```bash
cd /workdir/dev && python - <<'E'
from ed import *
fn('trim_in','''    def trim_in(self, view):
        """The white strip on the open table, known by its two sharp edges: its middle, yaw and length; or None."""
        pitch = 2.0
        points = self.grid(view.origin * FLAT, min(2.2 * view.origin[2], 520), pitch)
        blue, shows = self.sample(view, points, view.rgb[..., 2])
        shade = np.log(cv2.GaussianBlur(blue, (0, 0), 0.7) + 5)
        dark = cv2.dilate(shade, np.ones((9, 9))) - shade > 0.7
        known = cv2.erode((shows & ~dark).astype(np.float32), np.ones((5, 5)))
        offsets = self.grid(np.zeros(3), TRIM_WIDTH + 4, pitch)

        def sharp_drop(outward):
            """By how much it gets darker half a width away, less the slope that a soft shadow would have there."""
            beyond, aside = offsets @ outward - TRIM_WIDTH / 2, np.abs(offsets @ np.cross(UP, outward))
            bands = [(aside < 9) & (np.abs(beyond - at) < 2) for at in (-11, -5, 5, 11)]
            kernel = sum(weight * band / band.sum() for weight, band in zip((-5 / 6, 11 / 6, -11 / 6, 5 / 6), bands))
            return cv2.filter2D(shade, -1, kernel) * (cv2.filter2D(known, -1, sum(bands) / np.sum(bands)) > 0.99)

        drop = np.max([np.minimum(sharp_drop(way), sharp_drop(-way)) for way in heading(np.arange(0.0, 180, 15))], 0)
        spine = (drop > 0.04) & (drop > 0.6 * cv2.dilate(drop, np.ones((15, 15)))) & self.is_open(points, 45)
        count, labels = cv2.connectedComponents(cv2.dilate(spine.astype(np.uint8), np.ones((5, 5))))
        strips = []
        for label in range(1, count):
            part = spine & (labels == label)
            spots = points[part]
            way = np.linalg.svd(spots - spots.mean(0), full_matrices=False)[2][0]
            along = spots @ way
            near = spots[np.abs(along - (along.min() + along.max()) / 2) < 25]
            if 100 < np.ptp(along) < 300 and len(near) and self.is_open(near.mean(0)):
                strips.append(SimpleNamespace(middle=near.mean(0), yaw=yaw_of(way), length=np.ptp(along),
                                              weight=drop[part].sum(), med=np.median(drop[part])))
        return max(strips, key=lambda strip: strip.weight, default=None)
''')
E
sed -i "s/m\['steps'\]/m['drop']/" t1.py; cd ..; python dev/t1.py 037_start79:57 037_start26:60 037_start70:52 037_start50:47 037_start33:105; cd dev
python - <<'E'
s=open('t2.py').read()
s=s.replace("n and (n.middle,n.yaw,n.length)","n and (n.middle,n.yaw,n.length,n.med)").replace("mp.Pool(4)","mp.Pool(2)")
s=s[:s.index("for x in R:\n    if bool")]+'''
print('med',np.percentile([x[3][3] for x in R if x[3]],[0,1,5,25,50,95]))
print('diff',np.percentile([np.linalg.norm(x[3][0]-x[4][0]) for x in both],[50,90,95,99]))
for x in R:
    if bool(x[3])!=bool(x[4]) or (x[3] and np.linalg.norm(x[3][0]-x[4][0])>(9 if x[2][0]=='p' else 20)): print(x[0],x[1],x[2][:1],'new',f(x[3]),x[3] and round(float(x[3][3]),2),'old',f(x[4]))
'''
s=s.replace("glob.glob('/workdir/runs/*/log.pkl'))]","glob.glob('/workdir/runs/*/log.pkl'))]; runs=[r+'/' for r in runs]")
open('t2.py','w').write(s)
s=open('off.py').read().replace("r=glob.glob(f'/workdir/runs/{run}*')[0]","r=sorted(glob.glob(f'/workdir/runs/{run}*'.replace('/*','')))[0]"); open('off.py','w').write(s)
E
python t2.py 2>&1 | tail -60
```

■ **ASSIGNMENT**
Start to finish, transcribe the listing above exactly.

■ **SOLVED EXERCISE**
```bash
cd /workdir/dev && python - <<'E'
from ed import *
fn('trim_in','''    def trim_in(self, view):
        """The white strip on the open table, known by its two sharp edges: its middle, yaw and length; or None."""
        pitch = 2.0
        points = self.grid(view.origin * FLAT, min(2.2 * view.origin[2], 520), pitch)
        blue, shows = self.sample(view, points, view.rgb[..., 2])
        shade = np.log(cv2.GaussianBlur(blue, (0, 0), 0.7) + 5)
        dark = cv2.dilate(shade, np.ones((9, 9))) - shade > 0.7
        known = cv2.erode((shows & ~dark).astype(np.float32), np.ones((5, 5)))
        offsets = self.grid(np.zeros(3), TRIM_WIDTH + 4, pitch)

        def sharp_drop(outward):
            """By how much it gets darker half a width away, less the slope that a soft shadow would have there."""
            beyond, aside = offsets @ outward - TRIM_WIDTH / 2, np.abs(offsets @ np.cross(UP, outward))
            bands = [(aside < 9) & (np.abs(beyond - at) < 2) for at in (-11, -5, 5, 11)]
            kernel = sum(weight * band / band.sum() for weight, band in zip((-5 / 6, 11 / 6, -11 / 6, 5 / 6), bands))
            return cv2.filter2D(shade, -1, kernel) * (cv2.filter2D(known, -1, sum(bands) / np.sum(bands)) > 0.99)

        drop = np.max([np.minimum(sharp_drop(way), sharp_drop(-way)) for way in heading(np.arange(0.0, 180, 15))], 0)
        spine = (drop > 0.04) & (drop > 0.6 * cv2.dilate(drop, np.ones((15, 15)))) & self.is_open(points, 45)
        count, labels = cv2.connectedComponents(cv2.dilate(spine.astype(np.uint8), np.ones((5, 5))))
        strips = []
        for label in range(1, count):
            part = spine & (labels == label)
            spots = points[part]
            way = np.linalg.svd(spots - spots.mean(0), full_matrices=False)[2][0]
            along = spots @ way
            near = spots[np.abs(along - (along.min() + along.max()) / 2) < 25]
            if 100 < np.ptp(along) < 300 and len(near) and self.is_open(near.mean(0)):
                strips.append(SimpleNamespace(middle=near.mean(0), yaw=yaw_of(way), length=np.ptp(along),
                                              weight=drop[part].sum(), med=np.median(drop[part])))
        return max(strips, key=lambda strip: strip.weight, default=None)
''')
E
sed -i "s/m\['steps'\]/m['drop']/" t1.py; cd ..; python dev/t1.py 037_start79:57 037_start26:60 037_start70:52 037_start50:47 037_start33:105; cd dev
python - <<'E'
s=open('t2.py').read()
s=s.replace("n and (n.middle,n.yaw,n.length)","n and (n.middle,n.yaw,n.length,n.med)").replace("mp.Pool(4)","mp.Pool(2)")
s=s[:s.index("for x in R:\n    if bool")]+'''
print('med',np.percentile([x[3][3] for x in R if x[3]],[0,1,5,25,50,95]))
print('diff',np.percentile([np.linalg.norm(x[3][0]-x[4][0]) for x in both],[50,90,95,99]))
for x in R:
    if bool(x[3])!=bool(x[4]) or (x[3] and np.linalg.norm(x[3][0]-x[4][0])>(9 if x[2][0]=='p' else 20)): print(x[0],x[1],x[2][:1],'new',f(x[3]),x[3] and round(float(x[3][3]),2),'old',f(x[4]))
'''
s=s.replace("glob.glob('/workdir/runs/*/log.pkl'))]","glob.glob('/workdir/runs/*/log.pkl'))]; runs=[r+'/' for r in runs]")
open('t2.py','w').write(s)
s=open('off.py').read().replace("r=glob.glob(f'/workdir/runs/{run}*')[0]","r=sorted(glob.glob(f'/workdir/runs/{run}*'.replace('/*','')))[0]"); open('off.py','w').write(s)
E
python t2.py 2>&1 | tail -60
```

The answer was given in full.